Она с раздражением вздыхает.
– Господи, Гвен, твой образ мышления меня иногда пугает.
– Нам нужно ехать на консервный завод, – говорю я. – Давай не будем заставлять его ждать.
Кец хватает меня за руку, когда я прохожу мимо нее, направляясь к водительской дверце.
– Или – только дослушай меня! – нам нужно подождать, пока Сэм пришлет нам подкрепление, настоящие силы.
– МалусНавис написал – десять минут. – Я мягко высвобождаюсь. – Десять минут до наступления последствий. Чьи фотографии он прислал тебе?

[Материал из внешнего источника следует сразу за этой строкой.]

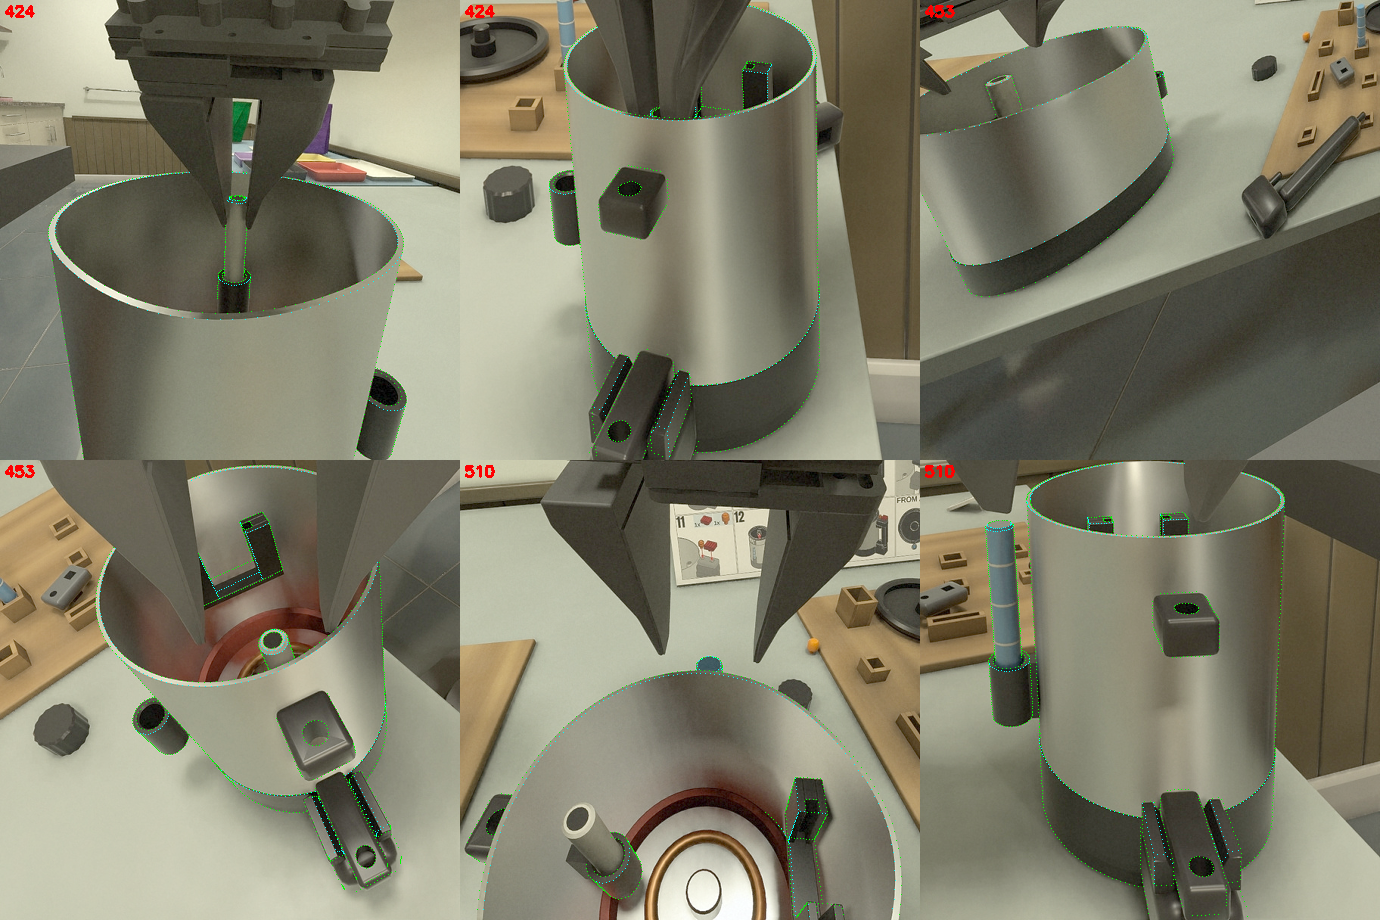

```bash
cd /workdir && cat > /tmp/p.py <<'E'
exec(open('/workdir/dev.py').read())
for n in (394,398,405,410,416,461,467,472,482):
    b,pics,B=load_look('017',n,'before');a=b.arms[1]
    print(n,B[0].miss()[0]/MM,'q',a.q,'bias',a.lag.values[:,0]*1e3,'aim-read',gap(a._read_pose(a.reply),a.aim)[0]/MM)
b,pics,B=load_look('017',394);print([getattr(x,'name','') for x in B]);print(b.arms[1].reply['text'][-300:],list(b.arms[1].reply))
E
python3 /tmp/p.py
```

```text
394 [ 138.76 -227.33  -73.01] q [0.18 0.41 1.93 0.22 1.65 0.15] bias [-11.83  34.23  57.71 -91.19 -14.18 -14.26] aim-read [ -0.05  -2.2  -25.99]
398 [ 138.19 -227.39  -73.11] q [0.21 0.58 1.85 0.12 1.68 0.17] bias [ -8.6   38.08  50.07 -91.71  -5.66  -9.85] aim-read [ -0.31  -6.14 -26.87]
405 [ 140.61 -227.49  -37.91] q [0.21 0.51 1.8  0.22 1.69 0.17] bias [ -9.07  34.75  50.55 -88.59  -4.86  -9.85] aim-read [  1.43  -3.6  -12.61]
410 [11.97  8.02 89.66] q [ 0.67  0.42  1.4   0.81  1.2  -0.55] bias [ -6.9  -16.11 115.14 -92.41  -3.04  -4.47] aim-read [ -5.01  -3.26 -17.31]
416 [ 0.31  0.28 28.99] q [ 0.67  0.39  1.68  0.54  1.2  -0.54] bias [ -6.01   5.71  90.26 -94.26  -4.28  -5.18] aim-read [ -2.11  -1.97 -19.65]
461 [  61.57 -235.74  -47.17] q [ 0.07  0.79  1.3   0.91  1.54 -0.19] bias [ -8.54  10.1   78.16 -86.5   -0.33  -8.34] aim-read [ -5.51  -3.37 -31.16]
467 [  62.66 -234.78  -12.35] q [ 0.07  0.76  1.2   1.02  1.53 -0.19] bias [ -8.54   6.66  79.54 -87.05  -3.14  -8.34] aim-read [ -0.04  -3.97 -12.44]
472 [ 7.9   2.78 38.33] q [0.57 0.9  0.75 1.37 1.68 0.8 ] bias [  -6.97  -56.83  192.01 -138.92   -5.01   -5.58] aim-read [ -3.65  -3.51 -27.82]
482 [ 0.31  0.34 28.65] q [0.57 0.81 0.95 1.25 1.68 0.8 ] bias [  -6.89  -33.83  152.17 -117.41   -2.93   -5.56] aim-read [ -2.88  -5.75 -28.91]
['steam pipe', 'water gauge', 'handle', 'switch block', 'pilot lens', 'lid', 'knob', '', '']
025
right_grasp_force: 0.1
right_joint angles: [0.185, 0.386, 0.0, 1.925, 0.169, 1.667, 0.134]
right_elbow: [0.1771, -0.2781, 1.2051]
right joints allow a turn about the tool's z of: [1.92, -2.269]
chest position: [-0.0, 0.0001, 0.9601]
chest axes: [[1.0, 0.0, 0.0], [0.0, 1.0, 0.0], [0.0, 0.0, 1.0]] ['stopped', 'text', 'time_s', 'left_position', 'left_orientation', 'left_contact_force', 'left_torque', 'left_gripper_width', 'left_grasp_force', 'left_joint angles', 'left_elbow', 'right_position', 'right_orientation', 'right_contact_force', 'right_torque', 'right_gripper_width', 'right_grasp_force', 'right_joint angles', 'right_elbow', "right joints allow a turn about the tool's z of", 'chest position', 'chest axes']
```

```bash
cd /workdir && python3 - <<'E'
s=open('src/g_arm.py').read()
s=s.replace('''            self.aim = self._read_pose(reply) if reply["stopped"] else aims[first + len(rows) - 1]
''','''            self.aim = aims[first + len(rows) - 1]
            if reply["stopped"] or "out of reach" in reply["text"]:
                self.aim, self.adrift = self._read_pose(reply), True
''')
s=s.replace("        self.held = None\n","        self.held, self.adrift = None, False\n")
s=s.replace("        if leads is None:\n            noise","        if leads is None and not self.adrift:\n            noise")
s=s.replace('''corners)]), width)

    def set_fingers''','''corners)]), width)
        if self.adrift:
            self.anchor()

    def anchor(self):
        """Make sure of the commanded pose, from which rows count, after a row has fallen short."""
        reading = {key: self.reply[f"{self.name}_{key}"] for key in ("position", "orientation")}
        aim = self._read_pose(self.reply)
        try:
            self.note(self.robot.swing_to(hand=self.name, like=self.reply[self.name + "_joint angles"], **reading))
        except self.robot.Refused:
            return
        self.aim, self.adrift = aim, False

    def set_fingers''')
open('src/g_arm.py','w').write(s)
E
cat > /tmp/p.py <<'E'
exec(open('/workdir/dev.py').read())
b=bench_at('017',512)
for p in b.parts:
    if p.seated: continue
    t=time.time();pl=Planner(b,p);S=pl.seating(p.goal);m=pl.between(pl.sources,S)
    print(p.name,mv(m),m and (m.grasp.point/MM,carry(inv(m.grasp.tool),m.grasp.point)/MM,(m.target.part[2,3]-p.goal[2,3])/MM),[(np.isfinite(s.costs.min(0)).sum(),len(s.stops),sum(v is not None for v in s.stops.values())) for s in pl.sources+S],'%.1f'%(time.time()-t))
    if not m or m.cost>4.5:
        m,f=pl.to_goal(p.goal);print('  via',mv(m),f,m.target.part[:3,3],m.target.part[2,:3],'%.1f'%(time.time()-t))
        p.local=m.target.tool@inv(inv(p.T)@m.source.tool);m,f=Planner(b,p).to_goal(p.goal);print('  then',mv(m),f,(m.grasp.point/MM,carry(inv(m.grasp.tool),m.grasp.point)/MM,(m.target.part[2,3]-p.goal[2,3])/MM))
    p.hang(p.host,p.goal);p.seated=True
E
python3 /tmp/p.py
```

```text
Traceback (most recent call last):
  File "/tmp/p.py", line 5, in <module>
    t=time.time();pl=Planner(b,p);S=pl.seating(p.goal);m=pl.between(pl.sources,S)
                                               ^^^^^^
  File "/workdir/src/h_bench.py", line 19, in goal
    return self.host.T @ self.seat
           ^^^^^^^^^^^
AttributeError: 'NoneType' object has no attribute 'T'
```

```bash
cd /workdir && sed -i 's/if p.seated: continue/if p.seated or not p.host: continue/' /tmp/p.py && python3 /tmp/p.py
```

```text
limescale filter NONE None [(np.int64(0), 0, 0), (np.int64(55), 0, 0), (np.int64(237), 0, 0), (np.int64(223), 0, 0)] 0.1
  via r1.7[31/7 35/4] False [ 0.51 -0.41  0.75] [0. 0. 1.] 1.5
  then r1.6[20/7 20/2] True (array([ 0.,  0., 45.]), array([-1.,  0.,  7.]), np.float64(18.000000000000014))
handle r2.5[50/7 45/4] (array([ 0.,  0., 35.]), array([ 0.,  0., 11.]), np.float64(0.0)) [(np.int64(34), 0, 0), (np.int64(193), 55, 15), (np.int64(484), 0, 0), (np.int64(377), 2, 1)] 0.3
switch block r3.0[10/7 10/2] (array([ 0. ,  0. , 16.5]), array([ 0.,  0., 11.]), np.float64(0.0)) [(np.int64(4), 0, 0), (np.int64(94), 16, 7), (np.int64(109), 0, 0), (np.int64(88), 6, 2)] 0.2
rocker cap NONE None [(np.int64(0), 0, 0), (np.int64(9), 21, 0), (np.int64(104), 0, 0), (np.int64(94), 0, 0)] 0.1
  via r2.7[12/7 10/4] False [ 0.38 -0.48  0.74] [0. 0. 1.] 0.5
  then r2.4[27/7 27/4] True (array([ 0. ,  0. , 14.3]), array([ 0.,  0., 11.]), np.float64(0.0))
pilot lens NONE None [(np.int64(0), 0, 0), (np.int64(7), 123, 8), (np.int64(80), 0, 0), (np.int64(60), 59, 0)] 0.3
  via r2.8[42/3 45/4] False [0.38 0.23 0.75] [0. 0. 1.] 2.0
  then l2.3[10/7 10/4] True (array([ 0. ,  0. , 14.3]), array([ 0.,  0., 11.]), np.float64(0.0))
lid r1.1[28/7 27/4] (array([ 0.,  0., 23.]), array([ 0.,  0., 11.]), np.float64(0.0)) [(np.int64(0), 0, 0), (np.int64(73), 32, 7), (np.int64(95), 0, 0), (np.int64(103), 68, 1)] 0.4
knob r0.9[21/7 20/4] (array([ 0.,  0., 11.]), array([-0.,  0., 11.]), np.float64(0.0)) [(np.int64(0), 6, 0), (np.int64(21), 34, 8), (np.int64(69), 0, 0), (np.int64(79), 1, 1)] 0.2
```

Она не отвечает, просто стоит, глядя в сторону и стиснув кулаки. Потом кивает. Мы садимся в «Хонду» и едем к заливу.
23
ГВЕН
По пути из города мы не видим ни одной живой души. Ни одного лица в окне, ни машин, ничего. Город сейчас кажется подделкой, декорацией для киносъемок.
Весь день кажется каким-то неправильным. Удушливо-влажный, но прохладный. Запах разложения становится сильнее по мере того, как мы едем все дальше с открытыми окнами, и «Хонда» с ее почти не существующей подвеской подскакивает на каждом ухабе и выбоине. Крики чаек звенят в воздухе, словно удары колокола.